Opinion
January 23, 1961
Sylvester Harris ( Charles L. Sylvester of counsel), for claimant.
Louis J. Lefkowitz, Attorney-General ( Gary M. Axenfeld and Grace K. Banoff of counsel), for defendant.
Bleakley, Platt, Hart Fritz and Edward J. Wren ( John C. Marbach and Frederick J. Martin of counsel), amicus curiae.
Claimant is a copartnership of professional engineers. By letter dated February 11, 1953, the New York State Thruway Authority advised claimant that it had been approved for a contract to provide engineering services for supervision of construction of the Hudson section of the Thruway, Tuckahoe Road to Tarrytown. It was told that "The agreement for such services may be expected to be executed immediately after the award of a construction contract for this portion of the Thruway" and that "This letter is your authority to proceed with whatever preliminary work is necessary in connection with the services required by such a supervision contract prior to its actual execution."
Claimant accepted the employment by return mail and proceeded to engage upon its duties. However, the formal written agreement was not executed until more than one year had passed. It is dated April 19, 1954 and bears approval by the Attorney-General April 27, 1954 and by the director of Thruway finance May 4, 1954. The document was transmitted to claimant May 20, 1954.
In the meantime, claimant was rendering its professional services to the Thruway Authority which on February 18, 1954 awarded to a successful bidder the contract for the construction of the designated Thruway section. This contract provided that work should begin within 10 days of the signing thereof and would be completed on or before June 1, 1955.
The contractor did not meet the completion date which was extended four times by the Thruway Authority upon the construction contractor's application. Extensions were granted to September 1, 1955, to October 1, 1955, to December 15, 1955 and finally to September 1, 1956. Construction was completed August 30, 1956 and the work was accepted September 26, 1956.
Claimant's agreement with the Thruway Authority did not specify a completion date. It did require claimant to provide engineering supervision and inspection services until the completion and the final acceptance of the work to be done by the construction contractor. The Thruway Authority agreed to pay and the claimant agreed to accept as full compensation for its services 4% of the final construction costs, less certain miscellaneous items which are not of concern in arriving at a determination of the issues presently before us.
Except for accrued interest upon certain sums, claimant has been paid by the defendant voluntarily, or as the result of a prior judgment of this court, all moneys due it as audited in the final estimates at the 4% rate. But it herein demands damages in the sum of $81,185.75, together with interest thereon, which it claims resulted from the extensions of time of the construction contract beyond the stated completion date.

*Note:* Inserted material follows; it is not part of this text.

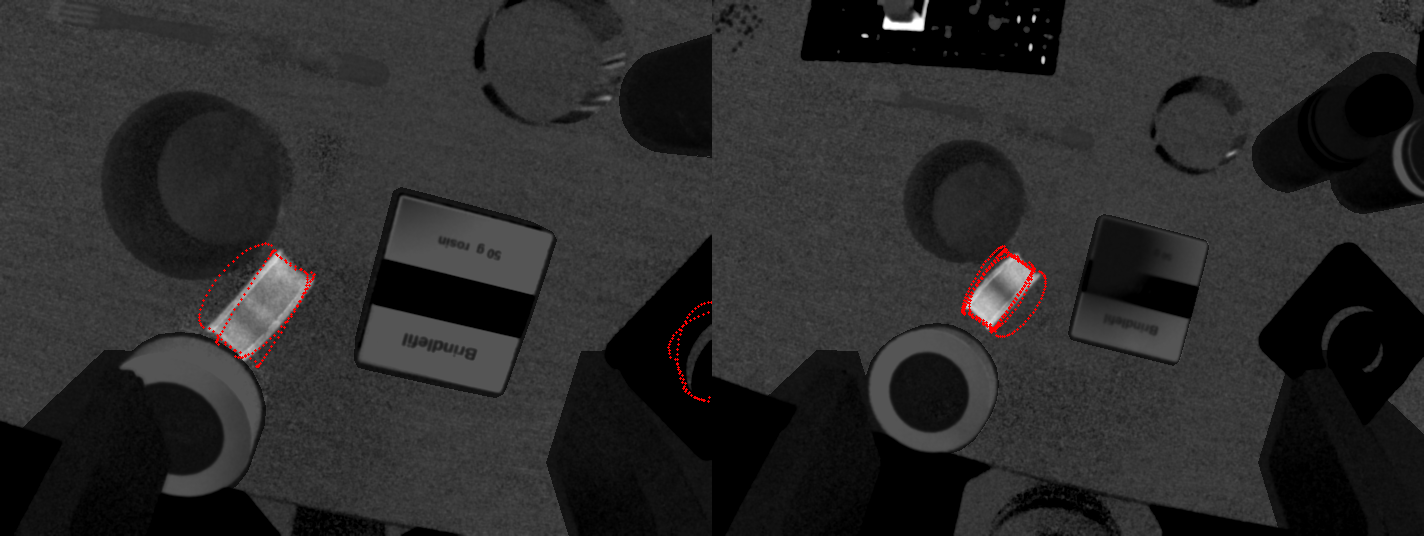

The amount of damages above stated is not controverted by the defendant which does, however, dispute claimant's right to recover any sum.
It is the position of the Attorney-General, here representing the Thruway Authority, that because the agreement required claimant to provide supervision and inspection services until the completion and final acceptance of the contractor's work, because it required claimant to inspect the work to insure compliance with contract specifications, because it required claimant to compile and submit all reports of progress including monthly and final estimates as well as tracings of the completed work, and because claimant agreed to accept 4% of the complete and final construction costs as its compensation, claimant bound itself to perform its services for said stated compensation no matter when the construction contractor finished the job. The Attorney-General further argues that it was the claimant's duty to insure that the job was progressed satisfactorily. But the real power to impose sanctions upon an inefficient or dilatory contractor was retained by the Thruway Authority. Claimant could not remove the contractor from the job; could not hold up payment; could not cancel the contract nor avail itself of any other penalty for the contractor's delay. The Thruway Authority held meetings and wrote letters. But it made no real effort to compel the contractor to perform on time. Rather it condoned his delays by extending his time of completion.
The construction contract called for completion by June 1, 1955. The claimant's contract clearly required claimant to prepare certain reports and estimates after completion. The Thruway Authority unilaterally extended the contract completion date yet required claimant to perform supervision services beyond that date. Thus this claimant's contract was breached.
The Attorney-General's argument carries him to such point of absurdity that, assuming that the Thruway sector designated was still in the hands of the contractor at the time of the trial, he asserts that even at that late date claimant would be required to render its services without further recompense.
Judgment for the claimant with interest is directed in the accompanying findings.
Upon the several findings of fact and conclusions of law found and adopted herein, the Clerk is directed to enter judgment in favor of Tippetts-Abbett-McCarthy-Stratton, the above-named claimant, and against the New York State Thruway Authority upon the
First cause of action .............. $1,275.75 Second cause of action ............. 1,803.16 Fourth cause of action ............. 296.01 ___________ a total of ....................... $3,374.92 together with interest thereon from January 15, 1959 to the date of entry of judgment herein and upon the Third cause of action .............. $81,185.75 together with interest thereon from August 14, 1957 to the date of entry of judgment herein.